Investigadora Principal no projeto WINPUT
Fale-nos um pouco sobre o seu percurso científico na U.Porto e de como surgiu o seu interesse pela área da Viticultura e Enologia.
O meu percurso científico na U.Porto começa com a realização do meu estágio de final de Licenciatura em Bioquímica em 2002 na área dos pigmentos do vinho do Porto sob orientação do Prof. Nuno Mateus e do Prof. Victor de Freitas no Departamento de Química e Bioquímica da FCUP. Fiquei fascinada pela temática e decidi continuar na investigação, realizando o meu Mestrado e Doutoramento em Química no mesmo grupo, no estudo das vias químicas de transformação das antocianinas no vinho que levam à sua alteração da cor durante o envelhecimento. Nesse âmbito, participei ainda em diversos estágios de vindima, de modo a poder estudar algumas metodologias na produção de vinho do Porto e qual o impacto que tem na sua cor durante o envelhecimento. Em 2013, decidi fazer a pós-graduação em Viticultura e Enologia da FCUP/ISA para aprofundar os meus conhecimentos nessa temática, que poderiam ajudar na investigação que faço.
Consegue identificar 2 ou 3 marcos, na sua carreira profissional, que tenham sido mais relevantes para si?
Um marco importante na minha carreira profissional foi quando consegui o meu primeiro projeto enquanto IR, em 2015. Esse projeto, que estava relacionado com os subprodutos da vinha e do vinho, financiou parte da minha investigação, mas foi também o começo da criação de uma equipa de pessoas para trabalhar comigo nesta área. Um outro marco importante foi no ano seguinte (2016), quando consegui o meu primeiro contrato de trabalho enquanto investigadora. Até àquele momento, a investigação era financiada quase exclusivamente por bolsas de investigação, desde o nível de iniciação até às bolsas de pós-doutoramento.
Fale-nos um pouco do projeto intitulado “WINPUT - Síntese de piranoflavílios azuis inspirada na química do vinho para a Terapia Fotodinâmica tópica”. Qual é a sua missão, e quais os seus objetivos?

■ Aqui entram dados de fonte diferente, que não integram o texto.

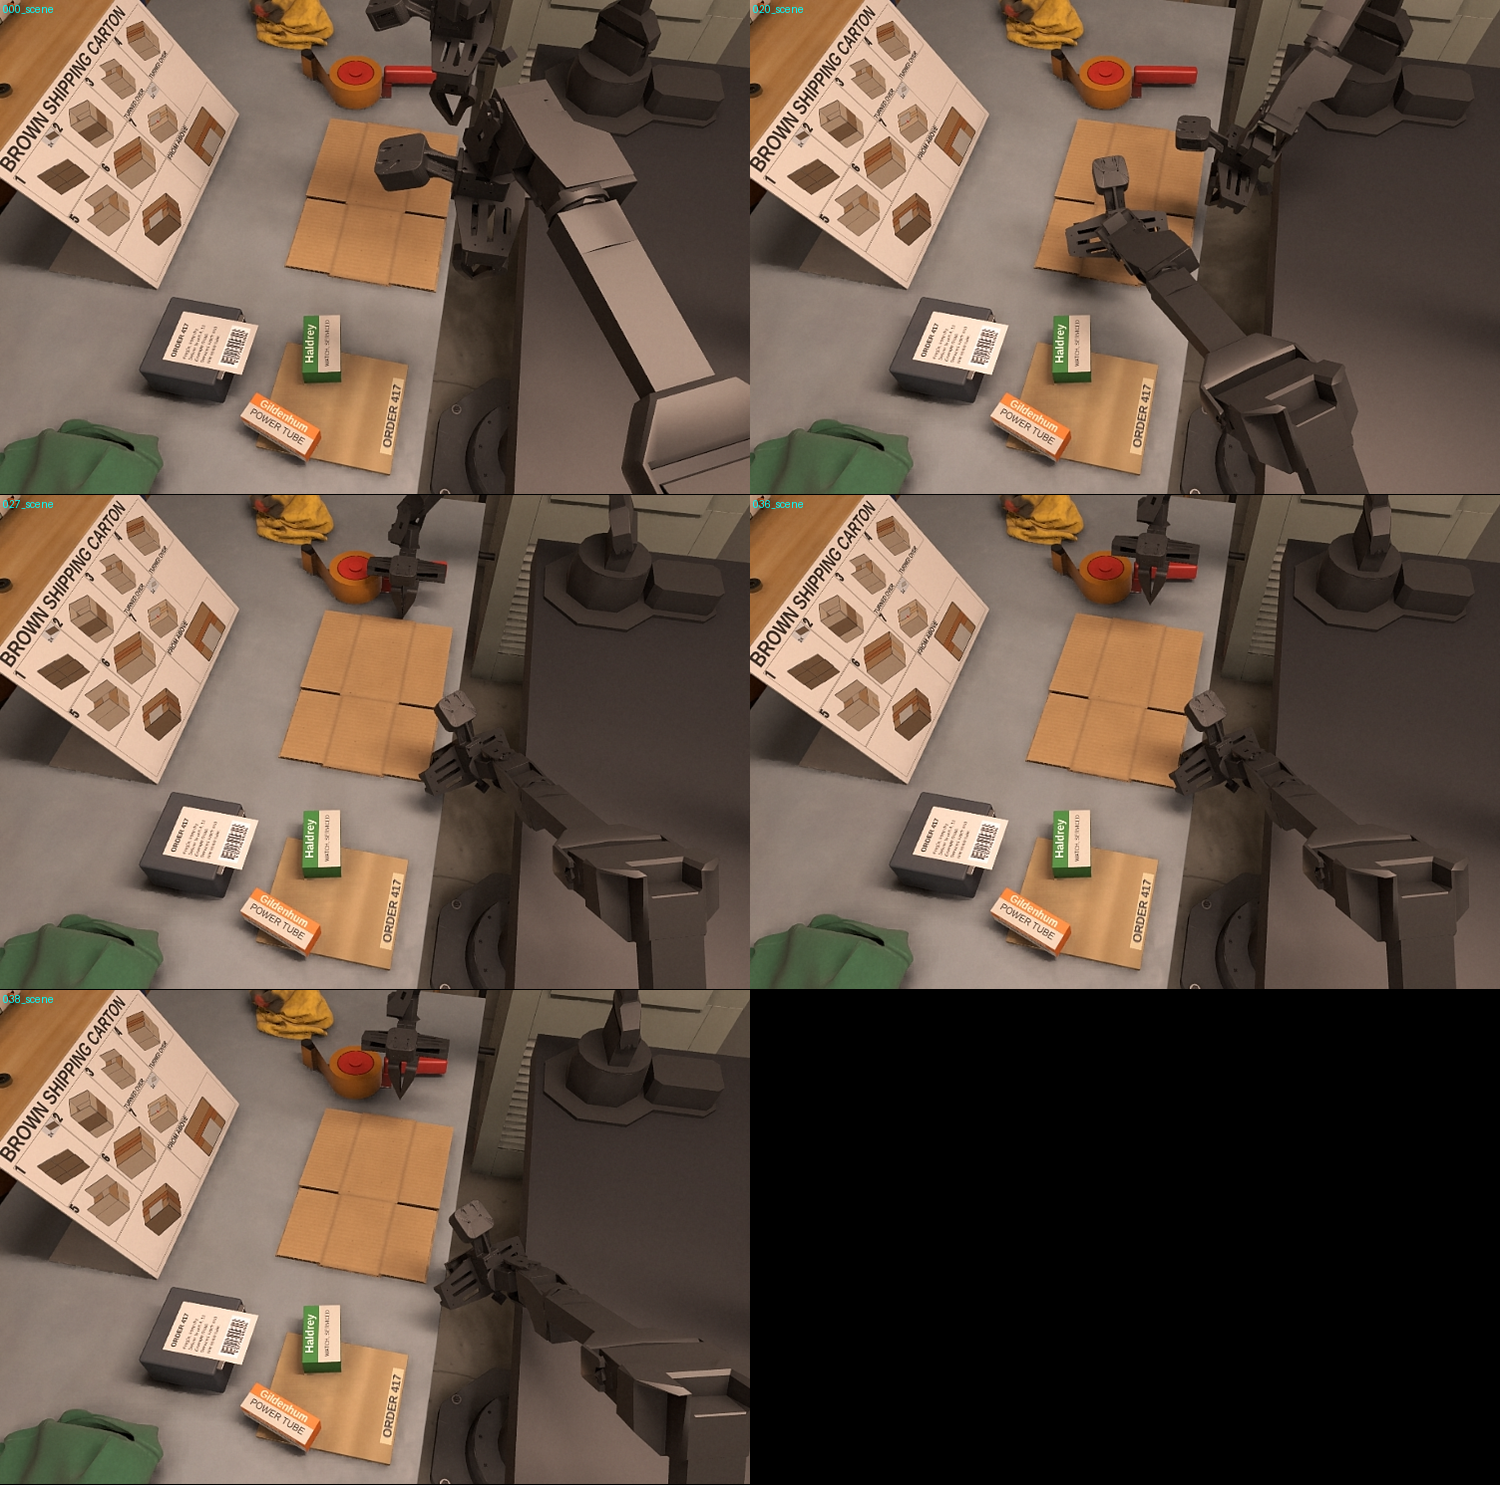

Este projeto é a conexão perfeita entre duas colegas do LAQV-REQUIMTE (Joana Oliveira e Iva Fernandes) com conhecimentos complementares na área da química e da bioatividade dos compostos fenólicos. Eu estudei, durante vários anos, a química do vinho e a síntese de moléculas inspiradas na química do vinho com diferentes cores, desde o laranja, vermelho, violeta, até ao azul turquesa. Estas moléculas sempre foram pensadas para uma aplicação alimentar enquanto corantes, mas este projeto permitiu explorar uma nova área de aplicação - a Terapia Fotodinâmica tópica. A Iva Fernandes tem como área de investigação o estudo do impacto do consumo de polifenóis - presentes no vinho, nos frutos vermelhos e nos vegetais -, na manutenção da saúde humana. Mais recentemente, tem explorado a potencial da aplicação tópica destas moléculas para a prevenção do envelhecimento e tratamento de patologias da pele. O principal objetivo deste projeto é sintetizar moléculas inspiradas na química do vinho que possam ser fotoativadas e aplicadas para o tratamento de doenças da pele (acne, psoríase, dermatite atópica, etc).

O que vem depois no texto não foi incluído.